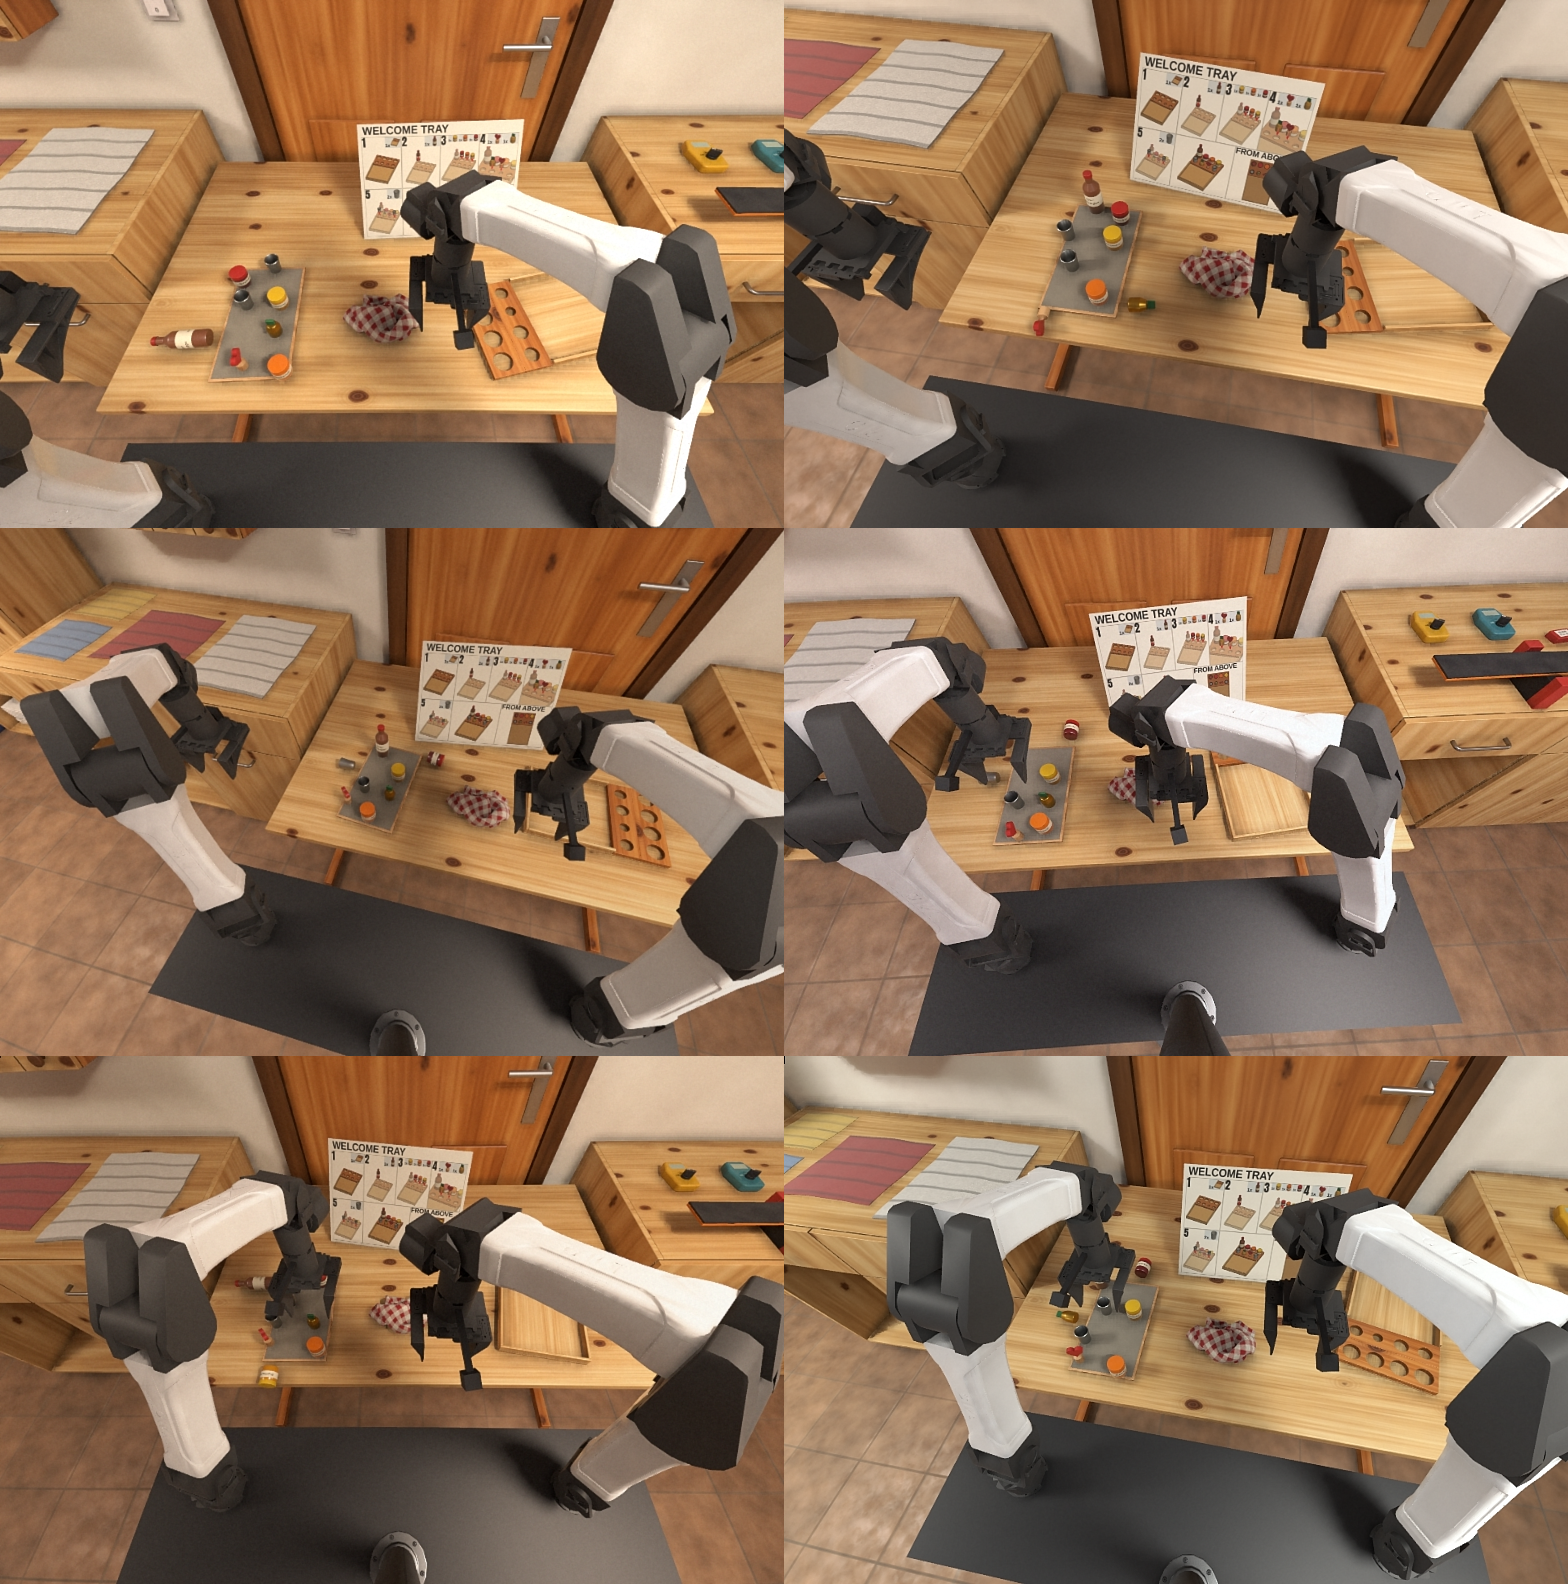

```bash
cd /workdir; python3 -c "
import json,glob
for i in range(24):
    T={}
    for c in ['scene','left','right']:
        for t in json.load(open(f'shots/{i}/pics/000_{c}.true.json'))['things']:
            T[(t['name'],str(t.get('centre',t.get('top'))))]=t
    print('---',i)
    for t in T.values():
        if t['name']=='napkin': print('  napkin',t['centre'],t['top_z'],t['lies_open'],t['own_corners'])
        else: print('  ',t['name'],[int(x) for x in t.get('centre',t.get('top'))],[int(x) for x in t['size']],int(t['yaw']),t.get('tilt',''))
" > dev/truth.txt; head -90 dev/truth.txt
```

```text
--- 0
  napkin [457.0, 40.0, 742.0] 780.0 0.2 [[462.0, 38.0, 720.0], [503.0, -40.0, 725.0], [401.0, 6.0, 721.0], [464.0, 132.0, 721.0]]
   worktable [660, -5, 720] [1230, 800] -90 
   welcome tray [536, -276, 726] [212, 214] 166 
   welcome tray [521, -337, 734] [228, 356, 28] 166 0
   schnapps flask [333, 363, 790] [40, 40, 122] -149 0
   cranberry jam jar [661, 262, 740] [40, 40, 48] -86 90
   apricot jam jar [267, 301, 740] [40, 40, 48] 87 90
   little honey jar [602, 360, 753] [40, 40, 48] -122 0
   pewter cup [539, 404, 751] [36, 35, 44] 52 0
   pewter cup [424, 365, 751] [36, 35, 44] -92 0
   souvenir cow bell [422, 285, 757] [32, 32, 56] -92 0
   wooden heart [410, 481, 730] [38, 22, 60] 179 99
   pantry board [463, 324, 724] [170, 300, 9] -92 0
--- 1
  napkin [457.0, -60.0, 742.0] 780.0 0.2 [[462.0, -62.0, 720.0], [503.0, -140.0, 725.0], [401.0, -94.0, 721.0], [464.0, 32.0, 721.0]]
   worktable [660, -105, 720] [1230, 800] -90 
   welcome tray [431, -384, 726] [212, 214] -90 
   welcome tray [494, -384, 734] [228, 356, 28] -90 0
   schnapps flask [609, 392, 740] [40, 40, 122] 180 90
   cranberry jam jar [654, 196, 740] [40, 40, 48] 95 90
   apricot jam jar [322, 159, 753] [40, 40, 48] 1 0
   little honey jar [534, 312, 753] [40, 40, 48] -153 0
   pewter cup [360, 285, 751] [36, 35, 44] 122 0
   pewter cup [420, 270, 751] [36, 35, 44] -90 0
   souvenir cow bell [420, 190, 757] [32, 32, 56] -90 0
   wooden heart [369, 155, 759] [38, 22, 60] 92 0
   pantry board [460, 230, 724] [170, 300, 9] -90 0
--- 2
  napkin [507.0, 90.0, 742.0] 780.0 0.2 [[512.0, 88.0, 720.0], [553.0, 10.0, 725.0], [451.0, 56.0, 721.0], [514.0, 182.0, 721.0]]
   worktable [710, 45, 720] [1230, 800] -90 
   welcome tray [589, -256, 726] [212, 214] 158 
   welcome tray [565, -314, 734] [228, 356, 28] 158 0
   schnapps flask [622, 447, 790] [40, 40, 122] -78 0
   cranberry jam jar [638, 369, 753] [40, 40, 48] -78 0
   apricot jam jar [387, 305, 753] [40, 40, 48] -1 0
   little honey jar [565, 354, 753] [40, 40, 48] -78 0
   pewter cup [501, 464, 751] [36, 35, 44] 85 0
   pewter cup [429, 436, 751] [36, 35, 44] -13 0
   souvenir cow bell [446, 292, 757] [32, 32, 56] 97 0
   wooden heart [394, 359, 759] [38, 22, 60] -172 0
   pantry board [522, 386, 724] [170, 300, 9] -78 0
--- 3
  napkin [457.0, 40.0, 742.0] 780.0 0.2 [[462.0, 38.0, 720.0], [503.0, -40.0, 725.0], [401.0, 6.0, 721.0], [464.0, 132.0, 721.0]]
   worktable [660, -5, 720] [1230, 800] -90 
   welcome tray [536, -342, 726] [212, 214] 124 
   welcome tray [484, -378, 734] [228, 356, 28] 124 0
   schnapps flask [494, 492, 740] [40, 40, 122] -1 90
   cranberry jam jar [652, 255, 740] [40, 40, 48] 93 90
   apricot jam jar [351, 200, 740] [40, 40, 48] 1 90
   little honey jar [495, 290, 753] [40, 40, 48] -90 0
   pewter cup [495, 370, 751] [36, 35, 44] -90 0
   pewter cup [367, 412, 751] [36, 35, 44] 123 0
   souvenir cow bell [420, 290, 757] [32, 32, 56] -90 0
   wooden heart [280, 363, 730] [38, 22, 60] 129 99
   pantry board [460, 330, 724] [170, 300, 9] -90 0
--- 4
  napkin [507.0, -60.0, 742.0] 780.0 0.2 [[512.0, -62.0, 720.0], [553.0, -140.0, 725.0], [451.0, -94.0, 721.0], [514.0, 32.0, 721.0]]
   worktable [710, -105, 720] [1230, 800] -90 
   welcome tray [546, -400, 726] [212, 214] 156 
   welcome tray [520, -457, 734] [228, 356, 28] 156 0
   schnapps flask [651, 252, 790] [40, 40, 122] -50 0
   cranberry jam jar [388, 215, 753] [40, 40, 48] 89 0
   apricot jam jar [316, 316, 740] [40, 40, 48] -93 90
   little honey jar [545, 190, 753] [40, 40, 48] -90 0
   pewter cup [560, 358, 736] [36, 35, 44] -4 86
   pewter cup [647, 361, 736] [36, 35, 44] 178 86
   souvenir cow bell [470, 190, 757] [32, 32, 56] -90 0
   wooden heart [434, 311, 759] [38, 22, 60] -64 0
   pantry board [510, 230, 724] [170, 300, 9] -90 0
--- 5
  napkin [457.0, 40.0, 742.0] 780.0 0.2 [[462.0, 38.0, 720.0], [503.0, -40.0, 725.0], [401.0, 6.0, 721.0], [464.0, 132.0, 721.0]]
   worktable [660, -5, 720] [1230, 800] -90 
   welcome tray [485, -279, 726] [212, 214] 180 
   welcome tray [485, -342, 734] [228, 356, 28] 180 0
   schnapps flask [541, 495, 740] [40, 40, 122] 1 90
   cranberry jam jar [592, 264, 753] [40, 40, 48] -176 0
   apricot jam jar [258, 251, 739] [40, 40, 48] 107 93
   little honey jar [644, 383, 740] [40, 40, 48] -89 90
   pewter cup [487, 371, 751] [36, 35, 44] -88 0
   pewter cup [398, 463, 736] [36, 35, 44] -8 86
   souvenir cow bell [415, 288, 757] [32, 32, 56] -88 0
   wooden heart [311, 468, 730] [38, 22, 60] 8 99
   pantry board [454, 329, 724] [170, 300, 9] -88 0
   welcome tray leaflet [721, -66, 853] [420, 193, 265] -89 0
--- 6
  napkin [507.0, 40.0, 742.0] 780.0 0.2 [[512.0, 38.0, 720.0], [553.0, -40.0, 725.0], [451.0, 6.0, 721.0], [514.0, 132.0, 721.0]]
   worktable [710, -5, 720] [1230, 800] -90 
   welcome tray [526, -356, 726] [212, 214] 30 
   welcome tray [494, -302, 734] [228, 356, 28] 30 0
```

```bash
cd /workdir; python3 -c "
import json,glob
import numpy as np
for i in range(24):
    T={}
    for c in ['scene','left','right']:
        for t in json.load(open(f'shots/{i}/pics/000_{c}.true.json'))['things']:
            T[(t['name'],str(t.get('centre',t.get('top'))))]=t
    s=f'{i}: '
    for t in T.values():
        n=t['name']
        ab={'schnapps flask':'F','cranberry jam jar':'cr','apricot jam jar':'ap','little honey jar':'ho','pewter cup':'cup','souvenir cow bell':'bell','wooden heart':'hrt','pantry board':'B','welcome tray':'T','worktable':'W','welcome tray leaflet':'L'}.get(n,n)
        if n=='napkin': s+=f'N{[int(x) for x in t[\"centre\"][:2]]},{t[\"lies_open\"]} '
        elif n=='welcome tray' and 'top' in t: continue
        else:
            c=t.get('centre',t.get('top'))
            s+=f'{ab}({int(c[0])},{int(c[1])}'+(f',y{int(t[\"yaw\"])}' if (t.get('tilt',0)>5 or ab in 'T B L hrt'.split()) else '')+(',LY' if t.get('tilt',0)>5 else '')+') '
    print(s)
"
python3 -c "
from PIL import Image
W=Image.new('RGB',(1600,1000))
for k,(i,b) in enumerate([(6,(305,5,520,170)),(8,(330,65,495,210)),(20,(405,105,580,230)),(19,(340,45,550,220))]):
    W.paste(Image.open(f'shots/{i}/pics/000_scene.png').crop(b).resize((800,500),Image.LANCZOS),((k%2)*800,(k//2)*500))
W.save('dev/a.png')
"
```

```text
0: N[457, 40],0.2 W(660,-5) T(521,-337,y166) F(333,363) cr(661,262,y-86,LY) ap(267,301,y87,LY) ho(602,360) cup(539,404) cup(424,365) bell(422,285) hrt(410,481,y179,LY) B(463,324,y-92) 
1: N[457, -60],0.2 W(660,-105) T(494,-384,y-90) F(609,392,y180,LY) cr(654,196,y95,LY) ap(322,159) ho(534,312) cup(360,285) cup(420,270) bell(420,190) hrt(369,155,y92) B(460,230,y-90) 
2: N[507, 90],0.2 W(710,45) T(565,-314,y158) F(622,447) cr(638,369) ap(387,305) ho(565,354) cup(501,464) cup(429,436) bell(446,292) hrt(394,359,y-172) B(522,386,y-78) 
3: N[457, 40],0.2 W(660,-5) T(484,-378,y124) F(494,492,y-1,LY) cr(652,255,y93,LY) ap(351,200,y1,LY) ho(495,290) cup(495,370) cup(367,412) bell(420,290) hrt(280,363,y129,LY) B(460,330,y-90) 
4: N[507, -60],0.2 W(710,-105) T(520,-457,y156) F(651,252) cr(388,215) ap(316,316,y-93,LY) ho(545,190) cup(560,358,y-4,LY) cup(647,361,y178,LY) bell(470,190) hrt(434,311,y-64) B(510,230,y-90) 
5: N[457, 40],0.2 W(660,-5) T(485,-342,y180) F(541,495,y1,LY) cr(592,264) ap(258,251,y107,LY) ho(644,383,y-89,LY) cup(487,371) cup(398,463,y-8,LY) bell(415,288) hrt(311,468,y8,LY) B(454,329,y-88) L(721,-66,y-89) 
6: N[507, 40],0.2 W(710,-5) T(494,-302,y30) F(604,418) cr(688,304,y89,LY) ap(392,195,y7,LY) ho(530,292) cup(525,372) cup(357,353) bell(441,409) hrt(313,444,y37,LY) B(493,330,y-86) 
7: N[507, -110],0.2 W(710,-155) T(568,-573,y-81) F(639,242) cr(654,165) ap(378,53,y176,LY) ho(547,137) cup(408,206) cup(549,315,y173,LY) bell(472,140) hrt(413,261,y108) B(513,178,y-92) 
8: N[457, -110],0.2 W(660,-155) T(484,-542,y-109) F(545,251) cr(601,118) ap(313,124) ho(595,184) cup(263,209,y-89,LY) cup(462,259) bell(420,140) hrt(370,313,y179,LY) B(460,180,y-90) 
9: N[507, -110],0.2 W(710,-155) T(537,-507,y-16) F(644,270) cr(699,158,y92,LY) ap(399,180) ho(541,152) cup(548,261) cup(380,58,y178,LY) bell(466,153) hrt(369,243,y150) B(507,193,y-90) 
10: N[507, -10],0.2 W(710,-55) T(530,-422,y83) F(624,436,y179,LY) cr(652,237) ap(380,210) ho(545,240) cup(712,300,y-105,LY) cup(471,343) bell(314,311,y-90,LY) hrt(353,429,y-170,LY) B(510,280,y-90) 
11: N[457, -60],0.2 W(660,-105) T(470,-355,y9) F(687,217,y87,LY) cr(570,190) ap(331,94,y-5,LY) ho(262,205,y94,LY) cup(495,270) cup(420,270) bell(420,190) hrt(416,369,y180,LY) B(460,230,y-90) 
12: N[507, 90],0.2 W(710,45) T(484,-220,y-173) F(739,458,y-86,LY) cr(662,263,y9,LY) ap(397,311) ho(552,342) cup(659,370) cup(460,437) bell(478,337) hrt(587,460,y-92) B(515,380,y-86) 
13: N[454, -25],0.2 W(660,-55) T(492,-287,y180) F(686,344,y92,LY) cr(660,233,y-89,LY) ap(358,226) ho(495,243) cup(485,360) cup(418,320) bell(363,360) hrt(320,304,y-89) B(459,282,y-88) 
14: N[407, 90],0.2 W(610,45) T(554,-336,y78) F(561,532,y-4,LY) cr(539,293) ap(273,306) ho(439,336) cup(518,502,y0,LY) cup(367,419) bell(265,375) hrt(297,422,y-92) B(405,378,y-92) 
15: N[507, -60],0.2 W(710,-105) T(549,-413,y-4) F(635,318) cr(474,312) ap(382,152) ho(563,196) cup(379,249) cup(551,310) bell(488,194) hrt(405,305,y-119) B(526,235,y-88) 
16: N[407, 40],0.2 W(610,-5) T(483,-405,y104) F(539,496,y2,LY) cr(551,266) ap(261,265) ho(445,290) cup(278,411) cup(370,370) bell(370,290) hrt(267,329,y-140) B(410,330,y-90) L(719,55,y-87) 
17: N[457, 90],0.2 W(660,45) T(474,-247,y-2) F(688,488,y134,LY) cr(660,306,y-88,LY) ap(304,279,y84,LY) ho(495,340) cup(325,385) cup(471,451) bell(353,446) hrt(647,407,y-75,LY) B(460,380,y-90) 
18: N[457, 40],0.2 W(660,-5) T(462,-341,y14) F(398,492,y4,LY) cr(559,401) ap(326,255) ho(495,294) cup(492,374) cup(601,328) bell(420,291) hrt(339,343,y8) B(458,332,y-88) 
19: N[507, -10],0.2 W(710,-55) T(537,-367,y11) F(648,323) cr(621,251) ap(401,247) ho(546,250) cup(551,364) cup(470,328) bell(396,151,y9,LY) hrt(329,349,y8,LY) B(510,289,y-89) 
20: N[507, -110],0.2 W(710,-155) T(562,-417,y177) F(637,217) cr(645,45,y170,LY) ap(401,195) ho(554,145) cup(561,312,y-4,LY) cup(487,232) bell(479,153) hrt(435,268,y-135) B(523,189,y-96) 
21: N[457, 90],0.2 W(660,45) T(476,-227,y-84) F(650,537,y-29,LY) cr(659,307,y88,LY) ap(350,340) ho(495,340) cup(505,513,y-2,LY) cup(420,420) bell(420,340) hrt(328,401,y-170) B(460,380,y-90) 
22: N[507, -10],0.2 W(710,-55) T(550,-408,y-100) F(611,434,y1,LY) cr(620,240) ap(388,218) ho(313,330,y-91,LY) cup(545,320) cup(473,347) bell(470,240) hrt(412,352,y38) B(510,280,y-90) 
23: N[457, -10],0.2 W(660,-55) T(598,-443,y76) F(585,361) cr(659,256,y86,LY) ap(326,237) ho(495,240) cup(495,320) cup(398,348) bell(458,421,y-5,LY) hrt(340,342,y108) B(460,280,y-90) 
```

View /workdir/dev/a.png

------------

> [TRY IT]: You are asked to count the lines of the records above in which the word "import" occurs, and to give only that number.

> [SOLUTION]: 4